In essence, none of these images comes upon what should be understood by political leadership in the essentially German sense of the word. This concept of leadership comes wholly from the concrete, substantive thinking of the National Socialist movement. It is symptomatic that every image fails entirely and every fortuitous image is more of a picture or simile than the very leadership in question. Our concept is neither necessarily nor appropriately an intermediary image or a representative simile. Neither does it come from baroque allegories and representations nor from a Cartesian idée générale.[20] It is a concept of the immediately present and of a real presence. For that reason and as a positive requirement, it also implies an absolute ethnic identity between leader and following. Both the continuous and infallible contact between leader and following, and their mutual loyalty, are based upon ethnic identity. Only ethnic identity can prevent the power of the leader from becoming tyrannical and arbitrary. It alone justifies the difference from any rule of an alien-transmitted will, however intelligent and advantageous it might be.


4. The ethnic identity of the German people, united itself, is thus the most unavoidable [unumgänglichste] premise and foundation of the political leadership of the German people.
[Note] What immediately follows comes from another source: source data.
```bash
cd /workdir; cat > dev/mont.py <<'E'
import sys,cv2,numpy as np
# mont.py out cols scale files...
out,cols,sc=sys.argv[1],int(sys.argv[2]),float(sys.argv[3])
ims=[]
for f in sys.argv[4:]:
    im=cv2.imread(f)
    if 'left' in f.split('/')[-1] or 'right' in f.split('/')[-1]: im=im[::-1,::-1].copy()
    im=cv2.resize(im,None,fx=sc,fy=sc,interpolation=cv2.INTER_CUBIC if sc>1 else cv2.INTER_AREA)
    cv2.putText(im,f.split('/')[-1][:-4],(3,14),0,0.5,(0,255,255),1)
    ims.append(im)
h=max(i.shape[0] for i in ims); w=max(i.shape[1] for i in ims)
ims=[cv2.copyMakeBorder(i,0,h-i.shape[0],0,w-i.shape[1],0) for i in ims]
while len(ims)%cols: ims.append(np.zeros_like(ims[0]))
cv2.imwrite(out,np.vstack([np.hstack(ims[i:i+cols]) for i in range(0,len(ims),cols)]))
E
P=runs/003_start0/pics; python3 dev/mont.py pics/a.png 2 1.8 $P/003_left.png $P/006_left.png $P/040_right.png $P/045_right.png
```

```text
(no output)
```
That was no mere abstract postulate when at the Congress of the National Socialist German Jurists at Leipzig in 1933, the idea of race was time and again highlighted in the Leader’s forceful closing speech, in the riveting addresses of the Leader of the German Legal Front, Dr. Hans Frank, and in the distinguished specialized reports, as for instance, that of H. Nicolai. Without the principle of ethnic identity, the German National Socialist state cannot exist, and its legal life would be unimaginable. Again, with all its institutions, it would be immediately handed over to its liberal or Marxist enemies, now haughtily critical, now obsequiously assimilationist.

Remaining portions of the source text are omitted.